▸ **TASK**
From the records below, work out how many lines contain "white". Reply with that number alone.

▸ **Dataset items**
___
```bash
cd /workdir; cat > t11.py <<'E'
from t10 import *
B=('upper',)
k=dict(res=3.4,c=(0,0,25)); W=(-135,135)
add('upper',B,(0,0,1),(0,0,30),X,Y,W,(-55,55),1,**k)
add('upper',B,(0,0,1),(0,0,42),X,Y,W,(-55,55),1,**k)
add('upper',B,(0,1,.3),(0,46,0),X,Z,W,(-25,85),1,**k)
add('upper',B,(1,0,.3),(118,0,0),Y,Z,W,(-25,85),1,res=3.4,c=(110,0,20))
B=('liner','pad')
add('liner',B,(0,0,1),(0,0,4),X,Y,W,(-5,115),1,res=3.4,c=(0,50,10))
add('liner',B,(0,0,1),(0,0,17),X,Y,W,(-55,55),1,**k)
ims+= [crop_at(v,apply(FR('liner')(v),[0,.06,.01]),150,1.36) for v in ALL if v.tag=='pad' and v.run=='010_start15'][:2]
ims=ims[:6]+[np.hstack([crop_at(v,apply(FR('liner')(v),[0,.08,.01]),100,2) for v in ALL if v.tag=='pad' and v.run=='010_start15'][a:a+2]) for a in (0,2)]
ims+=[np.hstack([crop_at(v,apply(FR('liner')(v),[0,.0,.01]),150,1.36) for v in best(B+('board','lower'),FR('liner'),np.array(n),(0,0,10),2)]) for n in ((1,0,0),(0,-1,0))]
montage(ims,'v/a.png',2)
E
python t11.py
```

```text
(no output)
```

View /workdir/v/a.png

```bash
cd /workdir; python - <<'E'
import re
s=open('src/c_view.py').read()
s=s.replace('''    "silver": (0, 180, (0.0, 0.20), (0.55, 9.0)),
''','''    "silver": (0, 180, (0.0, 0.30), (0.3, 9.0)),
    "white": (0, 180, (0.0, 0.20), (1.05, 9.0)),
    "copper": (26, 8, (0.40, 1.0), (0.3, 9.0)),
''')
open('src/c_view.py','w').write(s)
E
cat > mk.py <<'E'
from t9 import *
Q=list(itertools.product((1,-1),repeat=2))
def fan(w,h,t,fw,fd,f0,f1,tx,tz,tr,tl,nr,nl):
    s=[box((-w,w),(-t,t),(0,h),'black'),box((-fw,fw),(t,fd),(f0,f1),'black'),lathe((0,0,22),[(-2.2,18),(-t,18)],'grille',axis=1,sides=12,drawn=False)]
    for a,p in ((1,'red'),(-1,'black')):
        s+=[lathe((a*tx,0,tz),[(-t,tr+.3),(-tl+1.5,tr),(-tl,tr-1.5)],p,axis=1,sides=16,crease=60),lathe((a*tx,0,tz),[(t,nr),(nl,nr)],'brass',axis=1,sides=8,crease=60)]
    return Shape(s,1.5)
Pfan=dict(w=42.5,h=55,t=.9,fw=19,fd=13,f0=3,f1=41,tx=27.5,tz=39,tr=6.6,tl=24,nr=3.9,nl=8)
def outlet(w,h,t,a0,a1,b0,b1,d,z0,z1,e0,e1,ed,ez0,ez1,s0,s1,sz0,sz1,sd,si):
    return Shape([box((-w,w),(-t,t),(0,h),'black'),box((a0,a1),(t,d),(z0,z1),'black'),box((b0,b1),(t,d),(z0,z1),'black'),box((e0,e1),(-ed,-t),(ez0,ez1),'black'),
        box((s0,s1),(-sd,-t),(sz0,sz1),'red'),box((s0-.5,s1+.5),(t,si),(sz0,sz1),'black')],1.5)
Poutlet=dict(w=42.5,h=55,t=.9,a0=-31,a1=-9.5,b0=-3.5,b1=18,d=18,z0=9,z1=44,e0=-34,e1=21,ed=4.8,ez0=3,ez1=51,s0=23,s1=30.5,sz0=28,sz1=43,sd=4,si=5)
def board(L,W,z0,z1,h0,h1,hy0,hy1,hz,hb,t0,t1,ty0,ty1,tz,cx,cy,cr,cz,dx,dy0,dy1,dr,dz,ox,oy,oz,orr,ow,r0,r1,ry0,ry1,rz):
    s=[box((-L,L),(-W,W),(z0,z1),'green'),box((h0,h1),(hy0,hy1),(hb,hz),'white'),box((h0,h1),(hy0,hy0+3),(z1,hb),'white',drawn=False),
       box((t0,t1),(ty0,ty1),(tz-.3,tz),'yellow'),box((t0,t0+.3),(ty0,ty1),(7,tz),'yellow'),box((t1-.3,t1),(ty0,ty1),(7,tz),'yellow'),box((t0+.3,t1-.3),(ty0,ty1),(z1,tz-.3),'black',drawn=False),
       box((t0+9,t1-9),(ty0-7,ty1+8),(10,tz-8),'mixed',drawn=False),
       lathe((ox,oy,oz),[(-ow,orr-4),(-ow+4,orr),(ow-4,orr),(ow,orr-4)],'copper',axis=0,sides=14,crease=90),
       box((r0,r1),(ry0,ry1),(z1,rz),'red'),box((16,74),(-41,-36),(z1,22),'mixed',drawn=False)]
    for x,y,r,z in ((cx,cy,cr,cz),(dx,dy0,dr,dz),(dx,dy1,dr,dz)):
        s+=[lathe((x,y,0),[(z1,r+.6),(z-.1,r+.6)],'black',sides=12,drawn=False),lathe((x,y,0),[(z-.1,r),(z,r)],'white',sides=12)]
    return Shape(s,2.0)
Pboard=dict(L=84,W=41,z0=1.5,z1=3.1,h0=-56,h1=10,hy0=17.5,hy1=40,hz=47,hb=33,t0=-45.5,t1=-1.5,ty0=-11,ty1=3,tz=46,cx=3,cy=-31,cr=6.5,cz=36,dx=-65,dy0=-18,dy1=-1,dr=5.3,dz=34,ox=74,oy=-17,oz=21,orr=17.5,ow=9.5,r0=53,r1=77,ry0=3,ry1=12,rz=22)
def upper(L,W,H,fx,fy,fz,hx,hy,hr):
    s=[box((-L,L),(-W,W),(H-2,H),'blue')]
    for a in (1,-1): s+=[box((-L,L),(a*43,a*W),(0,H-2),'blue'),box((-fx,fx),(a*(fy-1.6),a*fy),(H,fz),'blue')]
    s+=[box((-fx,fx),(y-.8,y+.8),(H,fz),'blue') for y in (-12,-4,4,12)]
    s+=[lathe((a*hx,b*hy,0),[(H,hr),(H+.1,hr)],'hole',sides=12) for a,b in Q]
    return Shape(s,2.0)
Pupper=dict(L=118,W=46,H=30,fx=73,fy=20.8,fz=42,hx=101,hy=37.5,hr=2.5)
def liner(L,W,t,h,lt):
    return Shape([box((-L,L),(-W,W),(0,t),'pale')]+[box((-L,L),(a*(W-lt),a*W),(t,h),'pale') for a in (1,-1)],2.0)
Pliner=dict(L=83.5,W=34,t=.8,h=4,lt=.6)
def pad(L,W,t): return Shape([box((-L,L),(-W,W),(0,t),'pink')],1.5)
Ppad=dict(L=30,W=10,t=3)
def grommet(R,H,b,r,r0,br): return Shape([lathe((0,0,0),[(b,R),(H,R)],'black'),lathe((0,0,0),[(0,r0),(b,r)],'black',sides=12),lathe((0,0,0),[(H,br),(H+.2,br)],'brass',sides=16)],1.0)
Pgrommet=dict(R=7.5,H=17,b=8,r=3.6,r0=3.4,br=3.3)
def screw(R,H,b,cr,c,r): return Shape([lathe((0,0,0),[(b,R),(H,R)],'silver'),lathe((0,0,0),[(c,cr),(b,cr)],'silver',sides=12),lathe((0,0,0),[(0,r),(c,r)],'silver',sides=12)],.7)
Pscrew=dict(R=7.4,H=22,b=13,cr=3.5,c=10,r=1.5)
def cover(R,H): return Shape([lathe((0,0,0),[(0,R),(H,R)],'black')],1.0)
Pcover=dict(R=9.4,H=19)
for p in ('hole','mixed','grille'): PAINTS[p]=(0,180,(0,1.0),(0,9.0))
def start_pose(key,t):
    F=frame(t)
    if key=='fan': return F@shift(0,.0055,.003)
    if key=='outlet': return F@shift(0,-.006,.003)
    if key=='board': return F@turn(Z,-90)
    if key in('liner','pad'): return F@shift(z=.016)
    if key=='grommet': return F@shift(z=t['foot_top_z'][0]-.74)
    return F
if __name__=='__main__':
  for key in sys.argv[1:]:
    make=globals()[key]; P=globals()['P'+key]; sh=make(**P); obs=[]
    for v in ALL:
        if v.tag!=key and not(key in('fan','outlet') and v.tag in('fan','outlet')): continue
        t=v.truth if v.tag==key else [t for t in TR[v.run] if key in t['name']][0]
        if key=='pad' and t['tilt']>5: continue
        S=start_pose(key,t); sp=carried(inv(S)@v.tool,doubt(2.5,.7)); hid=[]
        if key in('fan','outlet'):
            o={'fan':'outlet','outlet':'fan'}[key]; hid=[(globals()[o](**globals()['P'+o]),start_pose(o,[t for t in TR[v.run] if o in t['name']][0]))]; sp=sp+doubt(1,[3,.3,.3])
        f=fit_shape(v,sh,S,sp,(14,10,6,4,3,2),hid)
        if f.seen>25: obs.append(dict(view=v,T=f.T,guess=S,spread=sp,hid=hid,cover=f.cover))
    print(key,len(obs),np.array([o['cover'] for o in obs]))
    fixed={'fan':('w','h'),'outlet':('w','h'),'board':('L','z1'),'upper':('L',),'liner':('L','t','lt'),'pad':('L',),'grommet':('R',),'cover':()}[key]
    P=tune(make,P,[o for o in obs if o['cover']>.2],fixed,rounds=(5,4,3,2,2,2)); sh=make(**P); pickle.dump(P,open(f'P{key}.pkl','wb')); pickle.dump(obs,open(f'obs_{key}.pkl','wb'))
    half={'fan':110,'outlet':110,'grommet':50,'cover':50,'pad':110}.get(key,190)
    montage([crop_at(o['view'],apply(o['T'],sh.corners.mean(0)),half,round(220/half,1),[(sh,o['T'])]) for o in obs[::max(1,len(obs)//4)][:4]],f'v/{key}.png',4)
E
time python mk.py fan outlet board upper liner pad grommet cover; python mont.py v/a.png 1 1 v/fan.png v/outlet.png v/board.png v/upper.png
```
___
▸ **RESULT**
3